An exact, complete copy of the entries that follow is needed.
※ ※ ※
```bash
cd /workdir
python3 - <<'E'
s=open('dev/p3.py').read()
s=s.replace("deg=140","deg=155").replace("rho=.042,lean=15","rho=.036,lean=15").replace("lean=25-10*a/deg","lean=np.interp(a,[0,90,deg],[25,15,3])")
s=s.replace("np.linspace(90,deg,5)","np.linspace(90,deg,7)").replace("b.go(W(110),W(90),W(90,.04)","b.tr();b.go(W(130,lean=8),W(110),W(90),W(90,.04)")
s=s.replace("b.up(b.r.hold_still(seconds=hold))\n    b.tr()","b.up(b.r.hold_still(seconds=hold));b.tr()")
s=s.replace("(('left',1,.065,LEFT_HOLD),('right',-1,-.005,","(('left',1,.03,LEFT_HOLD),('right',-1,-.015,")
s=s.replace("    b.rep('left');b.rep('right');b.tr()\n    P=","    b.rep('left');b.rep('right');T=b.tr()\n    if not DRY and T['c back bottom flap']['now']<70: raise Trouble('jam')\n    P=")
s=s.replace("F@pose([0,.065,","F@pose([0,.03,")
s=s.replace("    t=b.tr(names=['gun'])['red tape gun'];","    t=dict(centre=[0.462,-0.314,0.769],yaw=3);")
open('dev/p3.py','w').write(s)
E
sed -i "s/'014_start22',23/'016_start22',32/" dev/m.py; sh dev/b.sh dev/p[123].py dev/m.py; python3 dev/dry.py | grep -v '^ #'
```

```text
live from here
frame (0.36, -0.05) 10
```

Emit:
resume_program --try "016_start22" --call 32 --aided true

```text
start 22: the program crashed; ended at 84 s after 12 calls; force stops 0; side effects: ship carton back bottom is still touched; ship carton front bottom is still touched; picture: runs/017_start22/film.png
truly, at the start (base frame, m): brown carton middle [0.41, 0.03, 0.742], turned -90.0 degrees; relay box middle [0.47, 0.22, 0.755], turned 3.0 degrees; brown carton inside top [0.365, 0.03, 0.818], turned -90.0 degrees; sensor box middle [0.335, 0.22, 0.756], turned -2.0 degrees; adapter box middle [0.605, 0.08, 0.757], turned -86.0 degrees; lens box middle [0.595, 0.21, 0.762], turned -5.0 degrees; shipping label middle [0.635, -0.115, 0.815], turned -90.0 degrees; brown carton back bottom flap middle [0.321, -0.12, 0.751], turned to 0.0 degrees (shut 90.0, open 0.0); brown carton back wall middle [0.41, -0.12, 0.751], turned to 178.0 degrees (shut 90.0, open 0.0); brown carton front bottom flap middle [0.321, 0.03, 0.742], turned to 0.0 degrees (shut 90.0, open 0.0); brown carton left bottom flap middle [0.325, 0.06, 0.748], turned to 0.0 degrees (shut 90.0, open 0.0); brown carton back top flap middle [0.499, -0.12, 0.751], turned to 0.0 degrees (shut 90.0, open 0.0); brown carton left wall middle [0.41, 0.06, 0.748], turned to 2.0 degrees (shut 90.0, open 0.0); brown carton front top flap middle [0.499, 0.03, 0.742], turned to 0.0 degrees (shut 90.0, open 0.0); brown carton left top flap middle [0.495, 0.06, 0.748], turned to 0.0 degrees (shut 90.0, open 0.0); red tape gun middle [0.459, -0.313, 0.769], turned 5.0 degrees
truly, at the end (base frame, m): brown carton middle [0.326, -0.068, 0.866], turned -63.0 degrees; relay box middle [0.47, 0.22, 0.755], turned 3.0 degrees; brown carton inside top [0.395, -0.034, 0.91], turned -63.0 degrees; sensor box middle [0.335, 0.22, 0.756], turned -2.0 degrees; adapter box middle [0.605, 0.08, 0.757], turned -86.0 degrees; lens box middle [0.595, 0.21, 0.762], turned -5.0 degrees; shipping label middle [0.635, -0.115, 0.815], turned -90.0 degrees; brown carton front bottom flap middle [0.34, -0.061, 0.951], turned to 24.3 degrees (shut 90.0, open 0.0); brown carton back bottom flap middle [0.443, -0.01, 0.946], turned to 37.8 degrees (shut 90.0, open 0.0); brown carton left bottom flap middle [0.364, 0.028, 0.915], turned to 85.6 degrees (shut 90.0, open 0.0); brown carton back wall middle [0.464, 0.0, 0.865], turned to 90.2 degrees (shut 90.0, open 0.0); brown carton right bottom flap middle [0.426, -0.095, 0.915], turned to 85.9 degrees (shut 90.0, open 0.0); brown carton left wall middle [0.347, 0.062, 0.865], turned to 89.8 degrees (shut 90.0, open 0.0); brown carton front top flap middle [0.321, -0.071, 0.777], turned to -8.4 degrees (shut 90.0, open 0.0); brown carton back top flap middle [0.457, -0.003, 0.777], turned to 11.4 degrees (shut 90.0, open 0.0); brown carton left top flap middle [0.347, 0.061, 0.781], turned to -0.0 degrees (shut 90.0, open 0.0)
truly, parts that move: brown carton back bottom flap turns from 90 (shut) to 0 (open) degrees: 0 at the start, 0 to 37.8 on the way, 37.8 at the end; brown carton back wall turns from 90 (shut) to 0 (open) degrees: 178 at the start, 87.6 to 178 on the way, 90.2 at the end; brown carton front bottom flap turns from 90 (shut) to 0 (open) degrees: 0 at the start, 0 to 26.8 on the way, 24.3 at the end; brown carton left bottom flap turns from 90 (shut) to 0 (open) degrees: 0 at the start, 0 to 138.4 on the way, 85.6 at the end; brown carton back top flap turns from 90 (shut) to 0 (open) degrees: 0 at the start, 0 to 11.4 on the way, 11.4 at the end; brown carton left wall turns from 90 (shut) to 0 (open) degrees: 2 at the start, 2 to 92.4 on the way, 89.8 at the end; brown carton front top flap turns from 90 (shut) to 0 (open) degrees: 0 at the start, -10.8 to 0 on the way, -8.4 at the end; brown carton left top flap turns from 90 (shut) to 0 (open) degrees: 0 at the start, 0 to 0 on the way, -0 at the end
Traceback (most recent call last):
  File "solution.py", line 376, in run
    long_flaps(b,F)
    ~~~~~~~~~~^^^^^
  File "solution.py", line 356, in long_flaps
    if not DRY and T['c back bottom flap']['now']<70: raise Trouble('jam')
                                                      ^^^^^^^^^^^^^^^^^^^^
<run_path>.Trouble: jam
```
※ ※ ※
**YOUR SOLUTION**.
```bash
cd /workdir
python3 - <<'E'
s=open('dev/p3.py').read()
s=s.replace("deg=140","deg=155").replace("rho=.042,lean=15","rho=.036,lean=15").replace("lean=25-10*a/deg","lean=np.interp(a,[0,90,deg],[25,15,3])")
s=s.replace("np.linspace(90,deg,5)","np.linspace(90,deg,7)").replace("b.go(W(110),W(90),W(90,.04)","b.tr();b.go(W(130,lean=8),W(110),W(90),W(90,.04)")
s=s.replace("b.up(b.r.hold_still(seconds=hold))\n    b.tr()","b.up(b.r.hold_still(seconds=hold));b.tr()")
s=s.replace("(('left',1,.065,LEFT_HOLD),('right',-1,-.005,","(('left',1,.03,LEFT_HOLD),('right',-1,-.015,")
s=s.replace("    b.rep('left');b.rep('right');b.tr()\n    P=","    b.rep('left');b.rep('right');T=b.tr()\n    if not DRY and T['c back bottom flap']['now']<70: raise Trouble('jam')\n    P=")
s=s.replace("F@pose([0,.065,","F@pose([0,.03,")
s=s.replace("    t=b.tr(names=['gun'])['red tape gun'];","    t=dict(centre=[0.462,-0.314,0.769],yaw=3);")
open('dev/p3.py','w').write(s)
E
sed -i "s/'014_start22',23/'016_start22',32/" dev/m.py; sh dev/b.sh dev/p[123].py dev/m.py; python3 dev/dry.py | grep -v '^ #'
```

```text
live from here
frame (0.36, -0.05) 10
```

Emit:
resume_program --try "016_start22" --call 32 --aided true

```text
start 22: the program crashed; ended at 84 s after 12 calls; force stops 0; side effects: ship carton back bottom is still touched; ship carton front bottom is still touched; picture: runs/017_start22/film.png
truly, at the start (base frame, m): brown carton middle [0.41, 0.03, 0.742], turned -90.0 degrees; relay box middle [0.47, 0.22, 0.755], turned 3.0 degrees; brown carton inside top [0.365, 0.03, 0.818], turned -90.0 degrees; sensor box middle [0.335, 0.22, 0.756], turned -2.0 degrees; adapter box middle [0.605, 0.08, 0.757], turned -86.0 degrees; lens box middle [0.595, 0.21, 0.762], turned -5.0 degrees; shipping label middle [0.635, -0.115, 0.815], turned -90.0 degrees; brown carton back bottom flap middle [0.321, -0.12, 0.751], turned to 0.0 degrees (shut 90.0, open 0.0); brown carton back wall middle [0.41, -0.12, 0.751], turned to 178.0 degrees (shut 90.0, open 0.0); brown carton front bottom flap middle [0.321, 0.03, 0.742], turned to 0.0 degrees (shut 90.0, open 0.0); brown carton left bottom flap middle [0.325, 0.06, 0.748], turned to 0.0 degrees (shut 90.0, open 0.0); brown carton back top flap middle [0.499, -0.12, 0.751], turned to 0.0 degrees (shut 90.0, open 0.0); brown carton left wall middle [0.41, 0.06, 0.748], turned to 2.0 degrees (shut 90.0, open 0.0); brown carton front top flap middle [0.499, 0.03, 0.742], turned to 0.0 degrees (shut 90.0, open 0.0); brown carton left top flap middle [0.495, 0.06, 0.748], turned to 0.0 degrees (shut 90.0, open 0.0); red tape gun middle [0.459, -0.313, 0.769], turned 5.0 degrees
truly, at the end (base frame, m): brown carton middle [0.326, -0.068, 0.866], turned -63.0 degrees; relay box middle [0.47, 0.22, 0.755], turned 3.0 degrees; brown carton inside top [0.395, -0.034, 0.91], turned -63.0 degrees; sensor box middle [0.335, 0.22, 0.756], turned -2.0 degrees; adapter box middle [0.605, 0.08, 0.757], turned -86.0 degrees; lens box middle [0.595, 0.21, 0.762], turned -5.0 degrees; shipping label middle [0.635, -0.115, 0.815], turned -90.0 degrees; brown carton front bottom flap middle [0.34, -0.061, 0.951], turned to 24.3 degrees (shut 90.0, open 0.0); brown carton back bottom flap middle [0.443, -0.01, 0.946], turned to 37.8 degrees (shut 90.0, open 0.0); brown carton left bottom flap middle [0.364, 0.028, 0.915], turned to 85.6 degrees (shut 90.0, open 0.0); brown carton back wall middle [0.464, 0.0, 0.865], turned to 90.2 degrees (shut 90.0, open 0.0); brown carton right bottom flap middle [0.426, -0.095, 0.915], turned to 85.9 degrees (shut 90.0, open 0.0); brown carton left wall middle [0.347, 0.062, 0.865], turned to 89.8 degrees (shut 90.0, open 0.0); brown carton front top flap middle [0.321, -0.071, 0.777], turned to -8.4 degrees (shut 90.0, open 0.0); brown carton back top flap middle [0.457, -0.003, 0.777], turned to 11.4 degrees (shut 90.0, open 0.0); brown carton left top flap middle [0.347, 0.061, 0.781], turned to -0.0 degrees (shut 90.0, open 0.0)
truly, parts that move: brown carton back bottom flap turns from 90 (shut) to 0 (open) degrees: 0 at the start, 0 to 37.8 on the way, 37.8 at the end; brown carton back wall turns from 90 (shut) to 0 (open) degrees: 178 at the start, 87.6 to 178 on the way, 90.2 at the end; brown carton front bottom flap turns from 90 (shut) to 0 (open) degrees: 0 at the start, 0 to 26.8 on the way, 24.3 at the end; brown carton left bottom flap turns from 90 (shut) to 0 (open) degrees: 0 at the start, 0 to 138.4 on the way, 85.6 at the end; brown carton back top flap turns from 90 (shut) to 0 (open) degrees: 0 at the start, 0 to 11.4 on the way, 11.4 at the end; brown carton left wall turns from 90 (shut) to 0 (open) degrees: 2 at the start, 2 to 92.4 on the way, 89.8 at the end; brown carton front top flap turns from 90 (shut) to 0 (open) degrees: 0 at the start, -10.8 to 0 on the way, -8.4 at the end; brown carton left top flap turns from 90 (shut) to 0 (open) degrees: 0 at the start, 0 to 0 on the way, -0 at the end
Traceback (most recent call last):
  File "solution.py", line 376, in run
    long_flaps(b,F)
    ~~~~~~~~~~^^^^^
  File "solution.py", line 356, in long_flaps
    if not DRY and T['c back bottom flap']['now']<70: raise Trouble('jam')
                                                      ^^^^^^^^^^^^^^^^^^^^
<run_path>.Trouble: jam
```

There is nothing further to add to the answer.